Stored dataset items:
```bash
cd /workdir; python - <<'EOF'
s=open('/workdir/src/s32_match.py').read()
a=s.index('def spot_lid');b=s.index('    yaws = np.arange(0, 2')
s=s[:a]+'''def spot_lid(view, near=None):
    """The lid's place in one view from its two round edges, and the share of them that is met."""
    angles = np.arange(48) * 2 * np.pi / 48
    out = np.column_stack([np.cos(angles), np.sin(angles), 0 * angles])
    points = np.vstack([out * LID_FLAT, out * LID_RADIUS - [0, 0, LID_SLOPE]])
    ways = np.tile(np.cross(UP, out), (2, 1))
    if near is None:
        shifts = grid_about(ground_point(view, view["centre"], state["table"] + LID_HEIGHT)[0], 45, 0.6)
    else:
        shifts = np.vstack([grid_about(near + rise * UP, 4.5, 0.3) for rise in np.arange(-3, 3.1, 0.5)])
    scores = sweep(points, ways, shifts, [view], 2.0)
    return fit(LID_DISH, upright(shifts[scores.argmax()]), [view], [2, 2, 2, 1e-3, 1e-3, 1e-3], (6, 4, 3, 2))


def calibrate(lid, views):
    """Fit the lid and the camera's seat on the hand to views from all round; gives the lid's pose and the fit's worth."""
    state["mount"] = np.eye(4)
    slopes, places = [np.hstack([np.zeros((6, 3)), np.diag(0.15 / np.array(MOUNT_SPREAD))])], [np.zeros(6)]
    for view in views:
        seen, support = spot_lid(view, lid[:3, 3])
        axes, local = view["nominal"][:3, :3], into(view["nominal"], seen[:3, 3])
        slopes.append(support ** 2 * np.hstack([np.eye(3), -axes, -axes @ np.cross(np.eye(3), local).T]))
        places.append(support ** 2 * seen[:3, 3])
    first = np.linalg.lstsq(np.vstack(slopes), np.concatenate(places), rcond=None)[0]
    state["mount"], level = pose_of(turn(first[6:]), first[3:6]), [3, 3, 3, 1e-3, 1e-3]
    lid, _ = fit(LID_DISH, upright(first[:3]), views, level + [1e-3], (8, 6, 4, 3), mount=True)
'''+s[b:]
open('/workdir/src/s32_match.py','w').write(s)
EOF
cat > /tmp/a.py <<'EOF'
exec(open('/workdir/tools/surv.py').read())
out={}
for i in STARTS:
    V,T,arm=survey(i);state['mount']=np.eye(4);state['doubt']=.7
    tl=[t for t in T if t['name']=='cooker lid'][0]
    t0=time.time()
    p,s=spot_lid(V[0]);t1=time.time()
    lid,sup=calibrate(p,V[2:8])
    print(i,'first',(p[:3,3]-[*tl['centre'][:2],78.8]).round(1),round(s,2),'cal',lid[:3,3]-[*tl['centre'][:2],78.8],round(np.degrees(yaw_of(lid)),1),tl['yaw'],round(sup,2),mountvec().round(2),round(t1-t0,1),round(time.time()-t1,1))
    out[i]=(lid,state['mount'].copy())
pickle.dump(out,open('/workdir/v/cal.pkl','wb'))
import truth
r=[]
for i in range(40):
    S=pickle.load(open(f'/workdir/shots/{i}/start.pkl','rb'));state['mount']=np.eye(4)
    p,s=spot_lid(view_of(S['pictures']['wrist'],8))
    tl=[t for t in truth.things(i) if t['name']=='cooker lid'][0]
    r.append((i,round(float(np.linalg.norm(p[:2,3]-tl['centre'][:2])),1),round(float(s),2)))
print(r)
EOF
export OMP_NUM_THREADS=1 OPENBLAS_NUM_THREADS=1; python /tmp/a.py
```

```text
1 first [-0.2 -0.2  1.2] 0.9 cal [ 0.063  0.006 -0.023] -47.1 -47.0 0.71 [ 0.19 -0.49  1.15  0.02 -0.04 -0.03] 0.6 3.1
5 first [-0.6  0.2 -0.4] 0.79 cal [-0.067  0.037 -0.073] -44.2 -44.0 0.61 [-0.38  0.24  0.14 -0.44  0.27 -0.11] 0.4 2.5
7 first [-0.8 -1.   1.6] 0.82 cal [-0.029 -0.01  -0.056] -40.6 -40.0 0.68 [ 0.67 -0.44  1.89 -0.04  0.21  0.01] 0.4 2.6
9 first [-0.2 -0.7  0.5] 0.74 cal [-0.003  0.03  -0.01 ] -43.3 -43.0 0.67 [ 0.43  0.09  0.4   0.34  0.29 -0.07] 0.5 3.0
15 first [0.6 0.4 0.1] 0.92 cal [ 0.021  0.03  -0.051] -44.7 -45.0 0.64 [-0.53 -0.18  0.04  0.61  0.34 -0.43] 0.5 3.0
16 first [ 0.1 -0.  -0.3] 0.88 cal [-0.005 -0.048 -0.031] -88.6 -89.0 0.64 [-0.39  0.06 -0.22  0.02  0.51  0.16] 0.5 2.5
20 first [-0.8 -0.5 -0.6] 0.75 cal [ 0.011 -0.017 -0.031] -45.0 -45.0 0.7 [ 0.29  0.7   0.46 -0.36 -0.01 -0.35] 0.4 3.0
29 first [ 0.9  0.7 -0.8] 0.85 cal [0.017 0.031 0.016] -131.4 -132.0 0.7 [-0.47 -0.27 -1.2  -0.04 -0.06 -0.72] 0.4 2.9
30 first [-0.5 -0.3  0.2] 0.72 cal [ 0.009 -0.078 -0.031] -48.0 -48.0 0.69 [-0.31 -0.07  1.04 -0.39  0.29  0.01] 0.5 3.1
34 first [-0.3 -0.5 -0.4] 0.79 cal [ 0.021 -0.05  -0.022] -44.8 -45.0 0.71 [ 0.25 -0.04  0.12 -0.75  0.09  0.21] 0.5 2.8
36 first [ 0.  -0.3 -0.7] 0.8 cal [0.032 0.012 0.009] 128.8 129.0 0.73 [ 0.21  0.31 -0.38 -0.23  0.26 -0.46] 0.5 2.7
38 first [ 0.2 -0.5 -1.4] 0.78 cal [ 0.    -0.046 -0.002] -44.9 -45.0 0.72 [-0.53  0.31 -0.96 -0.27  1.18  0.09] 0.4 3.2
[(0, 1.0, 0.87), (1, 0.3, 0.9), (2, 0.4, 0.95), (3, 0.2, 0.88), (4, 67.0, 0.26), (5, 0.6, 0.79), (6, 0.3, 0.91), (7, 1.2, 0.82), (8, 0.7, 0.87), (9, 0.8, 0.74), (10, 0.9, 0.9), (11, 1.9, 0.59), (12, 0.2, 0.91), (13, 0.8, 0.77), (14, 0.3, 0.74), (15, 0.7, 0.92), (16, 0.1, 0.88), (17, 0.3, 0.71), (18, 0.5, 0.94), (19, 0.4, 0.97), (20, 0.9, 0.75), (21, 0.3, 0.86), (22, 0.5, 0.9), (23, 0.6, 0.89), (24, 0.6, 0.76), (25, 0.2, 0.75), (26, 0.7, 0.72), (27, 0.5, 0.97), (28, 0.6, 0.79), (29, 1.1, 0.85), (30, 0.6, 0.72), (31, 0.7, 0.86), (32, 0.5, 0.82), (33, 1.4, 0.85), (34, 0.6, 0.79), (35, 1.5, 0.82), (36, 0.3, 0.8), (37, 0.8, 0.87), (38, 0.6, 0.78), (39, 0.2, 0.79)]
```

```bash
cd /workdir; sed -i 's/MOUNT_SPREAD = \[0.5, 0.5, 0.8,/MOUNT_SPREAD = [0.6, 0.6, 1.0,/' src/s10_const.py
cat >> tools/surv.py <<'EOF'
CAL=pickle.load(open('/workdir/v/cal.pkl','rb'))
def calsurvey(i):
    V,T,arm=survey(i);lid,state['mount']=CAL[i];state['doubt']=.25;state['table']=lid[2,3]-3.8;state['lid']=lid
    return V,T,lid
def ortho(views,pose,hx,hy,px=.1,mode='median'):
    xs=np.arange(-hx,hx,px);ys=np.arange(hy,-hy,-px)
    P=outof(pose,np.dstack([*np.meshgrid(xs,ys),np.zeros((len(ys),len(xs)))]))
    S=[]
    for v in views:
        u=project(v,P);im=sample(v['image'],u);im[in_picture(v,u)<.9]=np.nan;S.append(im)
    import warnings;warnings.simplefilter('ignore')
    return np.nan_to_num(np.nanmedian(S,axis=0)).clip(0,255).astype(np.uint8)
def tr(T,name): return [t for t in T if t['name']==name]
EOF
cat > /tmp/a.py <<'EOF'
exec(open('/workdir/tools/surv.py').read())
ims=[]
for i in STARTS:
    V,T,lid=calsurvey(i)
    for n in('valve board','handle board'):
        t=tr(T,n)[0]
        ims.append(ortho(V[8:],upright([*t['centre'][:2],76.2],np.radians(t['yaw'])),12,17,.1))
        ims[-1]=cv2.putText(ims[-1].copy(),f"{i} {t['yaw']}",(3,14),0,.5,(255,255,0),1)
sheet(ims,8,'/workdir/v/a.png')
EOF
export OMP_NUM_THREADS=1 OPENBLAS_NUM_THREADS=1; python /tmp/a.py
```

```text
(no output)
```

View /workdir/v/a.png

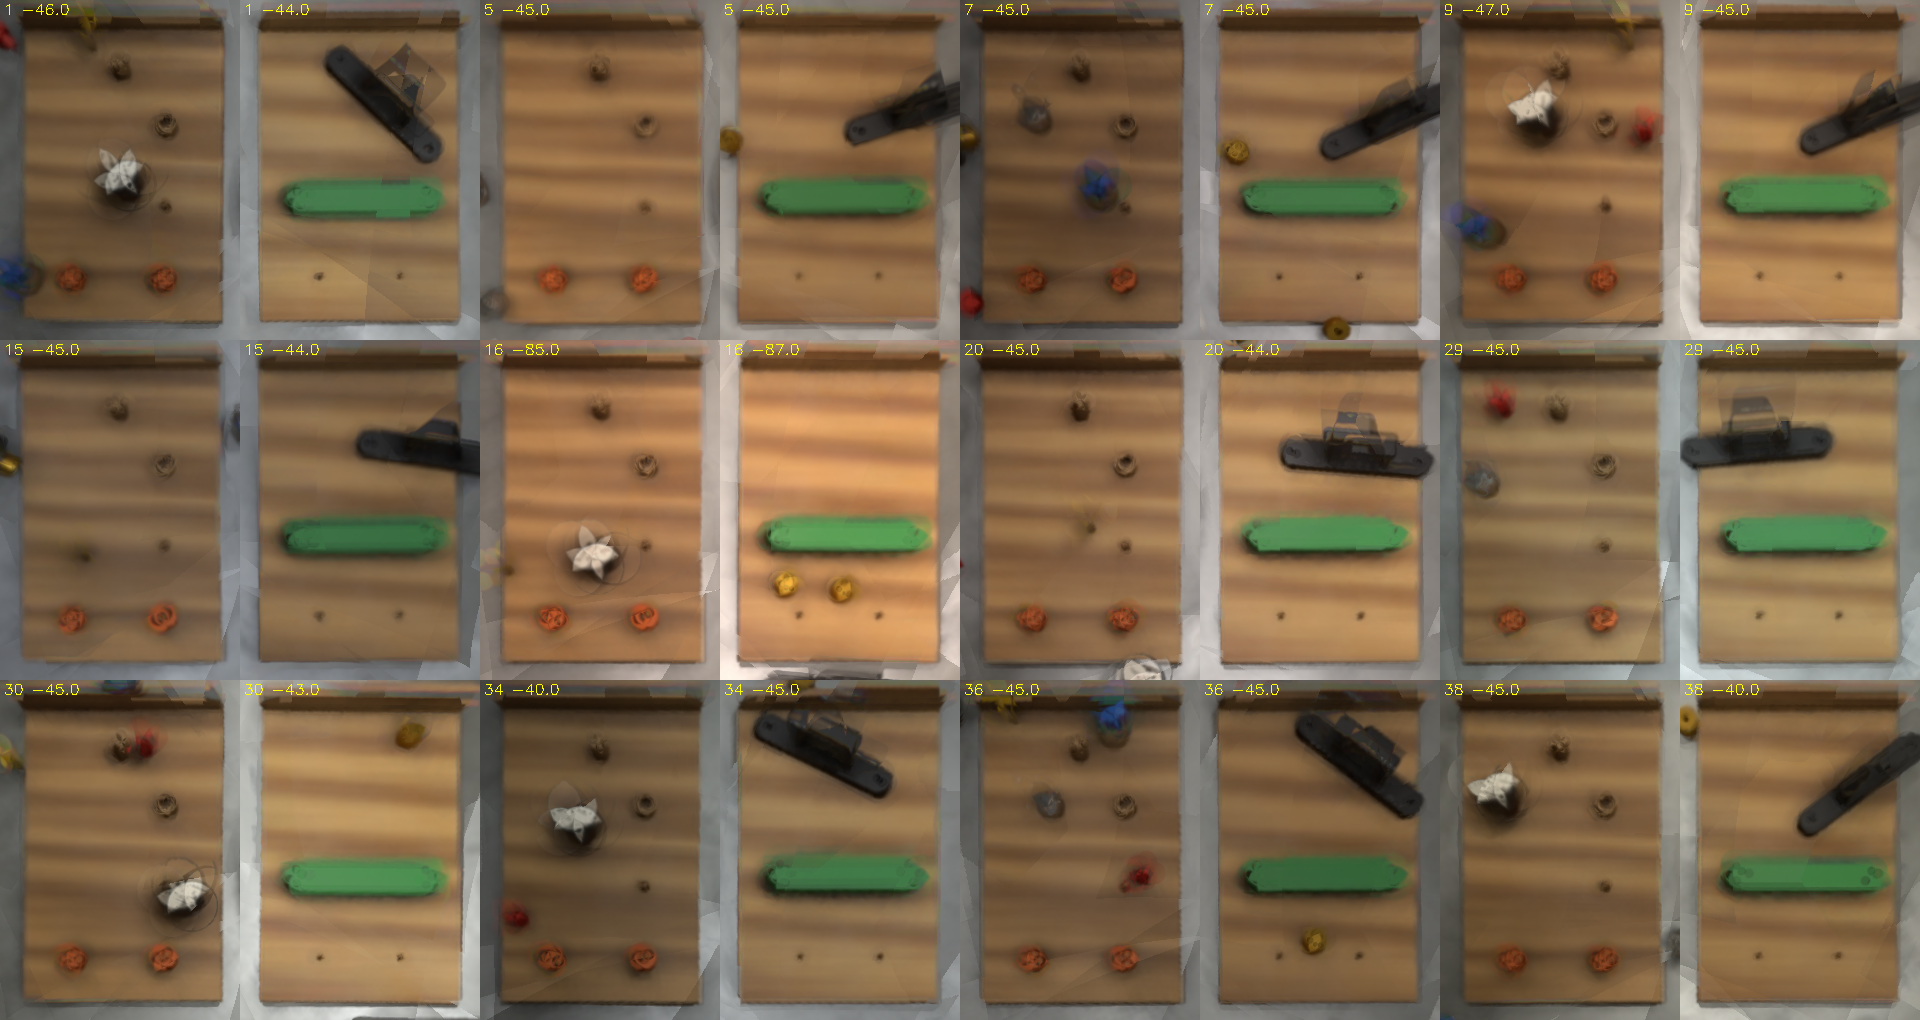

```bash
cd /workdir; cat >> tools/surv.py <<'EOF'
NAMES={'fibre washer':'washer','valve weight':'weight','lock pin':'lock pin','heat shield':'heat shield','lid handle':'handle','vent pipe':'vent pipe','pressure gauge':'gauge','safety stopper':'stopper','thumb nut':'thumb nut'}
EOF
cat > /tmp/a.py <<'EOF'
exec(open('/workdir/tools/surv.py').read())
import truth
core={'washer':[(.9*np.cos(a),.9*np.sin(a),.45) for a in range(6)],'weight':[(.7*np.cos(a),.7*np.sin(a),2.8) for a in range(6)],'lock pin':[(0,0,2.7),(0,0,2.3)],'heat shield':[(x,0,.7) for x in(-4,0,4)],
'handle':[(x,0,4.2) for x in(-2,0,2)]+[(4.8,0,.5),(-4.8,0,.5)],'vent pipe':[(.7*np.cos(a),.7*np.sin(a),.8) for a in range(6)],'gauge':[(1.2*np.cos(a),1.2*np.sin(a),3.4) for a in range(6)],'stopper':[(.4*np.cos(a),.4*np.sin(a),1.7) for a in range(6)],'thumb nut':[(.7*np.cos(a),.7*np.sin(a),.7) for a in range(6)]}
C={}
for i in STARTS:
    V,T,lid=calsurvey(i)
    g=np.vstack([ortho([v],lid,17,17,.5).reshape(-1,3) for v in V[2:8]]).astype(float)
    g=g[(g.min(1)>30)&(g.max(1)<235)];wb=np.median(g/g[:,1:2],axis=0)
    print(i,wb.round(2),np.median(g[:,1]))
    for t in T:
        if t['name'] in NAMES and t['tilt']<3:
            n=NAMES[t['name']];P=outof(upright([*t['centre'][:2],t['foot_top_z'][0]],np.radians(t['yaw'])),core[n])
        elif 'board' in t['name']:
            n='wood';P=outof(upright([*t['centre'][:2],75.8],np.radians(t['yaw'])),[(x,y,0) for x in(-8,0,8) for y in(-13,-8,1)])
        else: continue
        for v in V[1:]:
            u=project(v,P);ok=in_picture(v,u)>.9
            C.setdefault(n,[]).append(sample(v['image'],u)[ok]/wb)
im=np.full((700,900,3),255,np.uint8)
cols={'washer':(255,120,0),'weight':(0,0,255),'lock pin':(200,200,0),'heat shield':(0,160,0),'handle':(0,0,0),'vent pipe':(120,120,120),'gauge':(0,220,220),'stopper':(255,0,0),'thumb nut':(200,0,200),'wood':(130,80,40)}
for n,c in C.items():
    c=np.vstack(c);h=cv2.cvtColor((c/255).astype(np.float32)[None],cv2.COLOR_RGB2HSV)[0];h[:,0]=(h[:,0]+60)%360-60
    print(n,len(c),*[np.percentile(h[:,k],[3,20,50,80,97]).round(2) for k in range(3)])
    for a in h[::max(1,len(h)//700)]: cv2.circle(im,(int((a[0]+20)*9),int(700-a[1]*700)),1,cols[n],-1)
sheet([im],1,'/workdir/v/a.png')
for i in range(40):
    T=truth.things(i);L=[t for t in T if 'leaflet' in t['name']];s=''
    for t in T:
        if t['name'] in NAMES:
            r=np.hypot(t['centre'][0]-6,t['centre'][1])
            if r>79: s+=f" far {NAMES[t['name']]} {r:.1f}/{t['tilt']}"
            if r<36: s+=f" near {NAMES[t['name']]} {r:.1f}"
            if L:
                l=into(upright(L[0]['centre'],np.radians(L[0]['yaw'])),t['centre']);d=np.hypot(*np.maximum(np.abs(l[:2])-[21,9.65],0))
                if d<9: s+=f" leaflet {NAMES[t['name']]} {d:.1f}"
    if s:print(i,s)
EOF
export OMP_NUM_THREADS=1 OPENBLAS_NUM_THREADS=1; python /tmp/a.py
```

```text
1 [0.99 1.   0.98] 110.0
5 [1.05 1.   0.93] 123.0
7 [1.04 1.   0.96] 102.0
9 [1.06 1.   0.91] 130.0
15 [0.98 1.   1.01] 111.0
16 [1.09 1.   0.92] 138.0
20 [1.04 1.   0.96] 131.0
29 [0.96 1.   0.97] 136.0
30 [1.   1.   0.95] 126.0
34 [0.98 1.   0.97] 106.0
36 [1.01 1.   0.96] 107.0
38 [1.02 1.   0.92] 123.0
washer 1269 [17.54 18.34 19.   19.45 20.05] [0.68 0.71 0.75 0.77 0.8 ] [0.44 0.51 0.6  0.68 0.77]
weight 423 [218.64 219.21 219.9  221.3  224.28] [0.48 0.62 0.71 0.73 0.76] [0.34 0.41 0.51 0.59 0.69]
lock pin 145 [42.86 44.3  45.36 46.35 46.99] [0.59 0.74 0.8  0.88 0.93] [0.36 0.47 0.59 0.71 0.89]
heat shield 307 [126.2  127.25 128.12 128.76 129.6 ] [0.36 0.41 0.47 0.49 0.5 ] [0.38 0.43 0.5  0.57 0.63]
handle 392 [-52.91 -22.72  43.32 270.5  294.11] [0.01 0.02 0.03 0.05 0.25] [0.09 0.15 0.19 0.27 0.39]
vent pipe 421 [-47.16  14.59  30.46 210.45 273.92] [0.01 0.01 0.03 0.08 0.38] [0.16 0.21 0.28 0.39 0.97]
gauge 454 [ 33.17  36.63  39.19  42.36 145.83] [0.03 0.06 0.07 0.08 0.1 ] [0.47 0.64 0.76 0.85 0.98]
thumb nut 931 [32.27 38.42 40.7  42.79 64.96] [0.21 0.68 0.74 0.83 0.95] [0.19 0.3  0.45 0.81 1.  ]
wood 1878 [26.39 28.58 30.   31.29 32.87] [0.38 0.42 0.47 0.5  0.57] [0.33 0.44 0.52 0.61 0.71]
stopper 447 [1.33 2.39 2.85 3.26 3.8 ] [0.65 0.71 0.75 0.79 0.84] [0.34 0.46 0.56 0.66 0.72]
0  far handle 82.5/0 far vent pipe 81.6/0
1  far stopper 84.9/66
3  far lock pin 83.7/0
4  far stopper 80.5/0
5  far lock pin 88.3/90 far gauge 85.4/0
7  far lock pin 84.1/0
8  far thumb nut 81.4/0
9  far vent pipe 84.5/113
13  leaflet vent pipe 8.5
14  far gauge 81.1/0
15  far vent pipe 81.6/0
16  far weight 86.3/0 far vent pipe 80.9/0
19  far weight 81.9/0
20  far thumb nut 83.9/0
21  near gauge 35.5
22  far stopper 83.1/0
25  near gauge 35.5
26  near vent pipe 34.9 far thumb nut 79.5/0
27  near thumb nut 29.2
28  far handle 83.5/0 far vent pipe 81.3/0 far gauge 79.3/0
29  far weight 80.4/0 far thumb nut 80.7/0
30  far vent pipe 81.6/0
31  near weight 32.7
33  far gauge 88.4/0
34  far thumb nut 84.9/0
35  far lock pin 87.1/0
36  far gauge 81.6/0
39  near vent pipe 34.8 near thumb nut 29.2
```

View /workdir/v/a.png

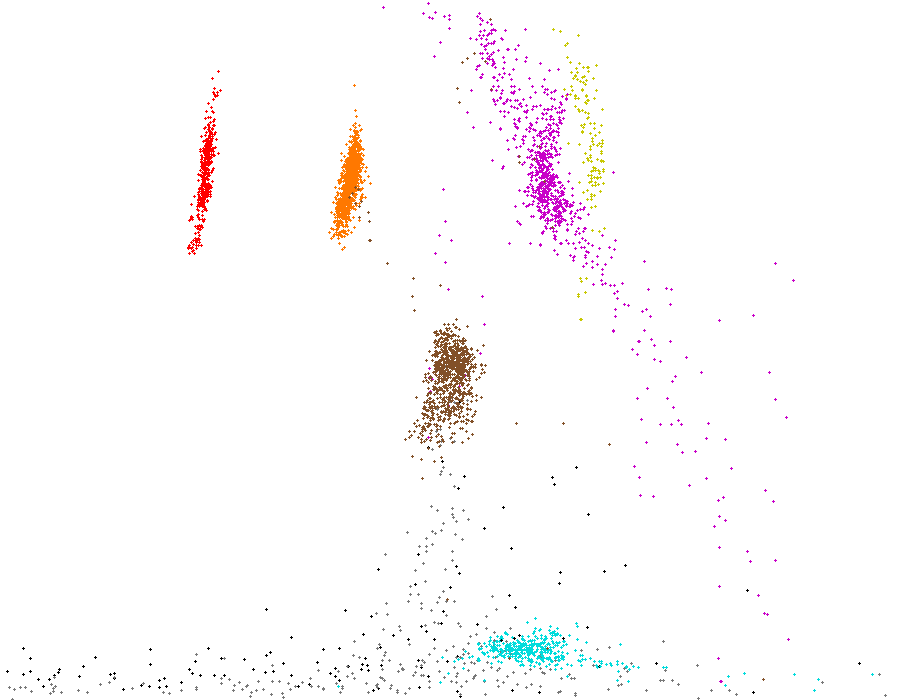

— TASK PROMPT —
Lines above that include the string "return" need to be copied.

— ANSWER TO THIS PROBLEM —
    return fit(LID_DISH, upright(shifts[scores.argmax()]), [view], [2, 2, 2, 1e-3, 1e-3, 1e-3], (6, 4, 3, 2))
    return V,T,lid
    return np.nan_to_num(np.nanmedian(S,axis=0)).clip(0,255).astype(np.uint8)
def tr(T,name): return [t for t in T if t['name']==name]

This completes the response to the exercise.